Dive Brief:

• The Food and Drug Administration on Friday approved AstraZeneca and Daiichi Sankyo’s Datroway for use in people with a common type of breast cancer that has advanced despite two earlier lines of treatment.
• Datroway, previously known as datopotamab deruxtecan or dato dxd, is cleared for people whose breast tumors are HR-positive and HER2-negative, where in testing it was associated with a 37% reduction in the risk of progression or death compared to chemotherapy. Datroway will compete in that setting with Gilead Sciences’ Trodelvy, which gained a similar approval in 2023.
• A targeted type of cancer medicine called an antibody-drug conjugate, Datroway has struggled to show a clear benefit in lung cancer and, in breast tumors, hasn’t yet proven it can help people live longer. Nonetheless, AstraZeneca is still optimistic about Datroway’s potential, featuring Datroway among 20 drugs that can help the company achieve $80 billion in annual sales.

Dive Insight:

Datroway’s clearance has come in the most common form of breast cancer, which has historically been initially treated with hormone-blocking treatments and chemotherapy but, in recent years, has become a setting for more precise medicines like CDK 4/6 inhibitors and ADCs. Under the FDA approval, Datroway will be used in the third-line setting, following hormone drugs and chemotherapy.

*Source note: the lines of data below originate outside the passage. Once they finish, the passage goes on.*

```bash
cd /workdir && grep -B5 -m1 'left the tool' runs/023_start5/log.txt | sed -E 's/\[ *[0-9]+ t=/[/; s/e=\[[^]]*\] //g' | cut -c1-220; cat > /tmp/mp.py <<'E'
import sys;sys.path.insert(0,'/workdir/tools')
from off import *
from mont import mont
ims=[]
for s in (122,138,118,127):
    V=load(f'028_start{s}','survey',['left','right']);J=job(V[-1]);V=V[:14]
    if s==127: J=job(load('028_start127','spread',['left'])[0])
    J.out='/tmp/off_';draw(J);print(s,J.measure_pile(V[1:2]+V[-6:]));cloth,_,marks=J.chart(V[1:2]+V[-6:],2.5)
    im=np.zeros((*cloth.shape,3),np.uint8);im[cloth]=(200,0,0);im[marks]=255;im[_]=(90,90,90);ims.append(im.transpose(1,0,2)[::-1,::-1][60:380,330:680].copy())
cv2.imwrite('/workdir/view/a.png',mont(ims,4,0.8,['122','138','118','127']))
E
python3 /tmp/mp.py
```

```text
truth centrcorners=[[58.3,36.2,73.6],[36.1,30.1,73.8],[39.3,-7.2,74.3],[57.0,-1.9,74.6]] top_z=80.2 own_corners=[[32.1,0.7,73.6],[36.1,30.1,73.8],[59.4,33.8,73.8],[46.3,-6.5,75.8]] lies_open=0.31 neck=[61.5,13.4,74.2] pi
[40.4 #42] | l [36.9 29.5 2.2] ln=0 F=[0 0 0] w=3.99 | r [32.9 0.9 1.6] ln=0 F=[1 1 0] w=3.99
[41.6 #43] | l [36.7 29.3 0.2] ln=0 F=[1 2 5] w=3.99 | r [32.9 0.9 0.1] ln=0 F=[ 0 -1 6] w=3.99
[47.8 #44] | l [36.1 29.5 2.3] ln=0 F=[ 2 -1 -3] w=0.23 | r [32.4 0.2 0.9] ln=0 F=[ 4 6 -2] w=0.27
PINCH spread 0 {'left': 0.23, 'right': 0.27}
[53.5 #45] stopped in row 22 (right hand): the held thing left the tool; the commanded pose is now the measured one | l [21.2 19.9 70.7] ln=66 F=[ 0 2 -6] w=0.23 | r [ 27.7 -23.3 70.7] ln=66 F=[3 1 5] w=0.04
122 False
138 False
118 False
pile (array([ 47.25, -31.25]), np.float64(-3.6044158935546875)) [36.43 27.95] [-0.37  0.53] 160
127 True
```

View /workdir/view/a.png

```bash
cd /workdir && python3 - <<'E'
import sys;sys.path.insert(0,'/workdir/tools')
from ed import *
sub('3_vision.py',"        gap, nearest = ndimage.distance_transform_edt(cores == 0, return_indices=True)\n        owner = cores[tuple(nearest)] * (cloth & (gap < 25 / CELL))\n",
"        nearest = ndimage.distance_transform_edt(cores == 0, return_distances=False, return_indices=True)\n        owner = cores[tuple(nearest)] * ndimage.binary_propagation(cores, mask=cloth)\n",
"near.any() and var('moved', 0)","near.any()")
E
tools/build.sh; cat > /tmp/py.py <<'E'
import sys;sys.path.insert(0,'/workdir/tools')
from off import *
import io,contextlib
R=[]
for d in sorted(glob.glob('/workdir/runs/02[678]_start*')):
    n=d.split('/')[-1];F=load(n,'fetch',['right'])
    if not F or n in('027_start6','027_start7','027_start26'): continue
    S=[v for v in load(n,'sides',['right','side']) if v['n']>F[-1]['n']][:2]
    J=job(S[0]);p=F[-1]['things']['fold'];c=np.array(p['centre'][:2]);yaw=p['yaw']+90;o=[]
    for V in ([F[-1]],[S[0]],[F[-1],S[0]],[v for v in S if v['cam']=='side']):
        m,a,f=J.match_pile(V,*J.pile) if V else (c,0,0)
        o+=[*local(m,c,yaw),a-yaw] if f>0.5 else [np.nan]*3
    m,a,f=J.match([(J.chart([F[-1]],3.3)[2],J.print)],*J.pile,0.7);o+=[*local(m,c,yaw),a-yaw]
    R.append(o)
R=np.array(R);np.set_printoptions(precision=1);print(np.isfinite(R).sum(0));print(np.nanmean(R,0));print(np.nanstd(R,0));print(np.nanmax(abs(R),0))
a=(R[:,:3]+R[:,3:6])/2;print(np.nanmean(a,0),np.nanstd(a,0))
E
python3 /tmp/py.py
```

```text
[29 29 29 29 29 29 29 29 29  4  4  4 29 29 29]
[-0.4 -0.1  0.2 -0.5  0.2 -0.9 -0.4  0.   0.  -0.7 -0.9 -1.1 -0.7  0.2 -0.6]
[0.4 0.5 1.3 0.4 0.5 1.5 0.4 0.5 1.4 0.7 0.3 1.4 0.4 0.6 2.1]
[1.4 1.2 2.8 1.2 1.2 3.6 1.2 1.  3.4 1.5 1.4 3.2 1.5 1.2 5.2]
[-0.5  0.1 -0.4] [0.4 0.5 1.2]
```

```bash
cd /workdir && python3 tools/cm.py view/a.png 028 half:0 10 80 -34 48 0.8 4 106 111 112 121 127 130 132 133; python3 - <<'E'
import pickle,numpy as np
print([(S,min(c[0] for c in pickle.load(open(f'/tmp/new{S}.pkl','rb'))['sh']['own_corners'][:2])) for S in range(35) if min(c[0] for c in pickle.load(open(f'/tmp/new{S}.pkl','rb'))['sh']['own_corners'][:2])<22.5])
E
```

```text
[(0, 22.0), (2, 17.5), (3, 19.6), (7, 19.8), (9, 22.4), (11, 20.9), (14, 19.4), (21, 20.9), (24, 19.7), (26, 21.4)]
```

The drug has a list price of about $4,891 per vial, according to an AstraZeneca spokesperson. It’s administered once every three weeks, though the dose given depends on a patient’s weight.  

The clearance finally enables Datroway to break into the U.S. market, despite questions about its sales potential. Already, mixed study results have led AstraZeneca and Daiichi to narrow their approval plans in lung cancer, one of the most lucrative markets in oncology. Now, the lack of a clear survival benefit in the drug’s prescribing information and the occurrence of a type of treatment-related lung scarring may give Gilead’s Trodelvy a few advantages, wrote RBC Capital Markets analyst Brian Abrahams. 

Additionally, the evolving treatment landscape in HR-positive breast cancer could relegate Datroway to the “third line and beyond,” as even the second-line setting is becoming increasingly segmented into tumors with specific genetic alterations, wrote Leerink Partners analyst Andrew Berens. Berens expects the drug to generate about $540 million in peak annual sales through its current indication. 

A bigger market opportunity may await in more aggressive “triple negative” tumors, for which clinical results are expected around the middle of the year. There, Datroway could end up competing with Trodelvy as well.

Gilead’s drug generated about $960 million in sales through the first nine months of 2024.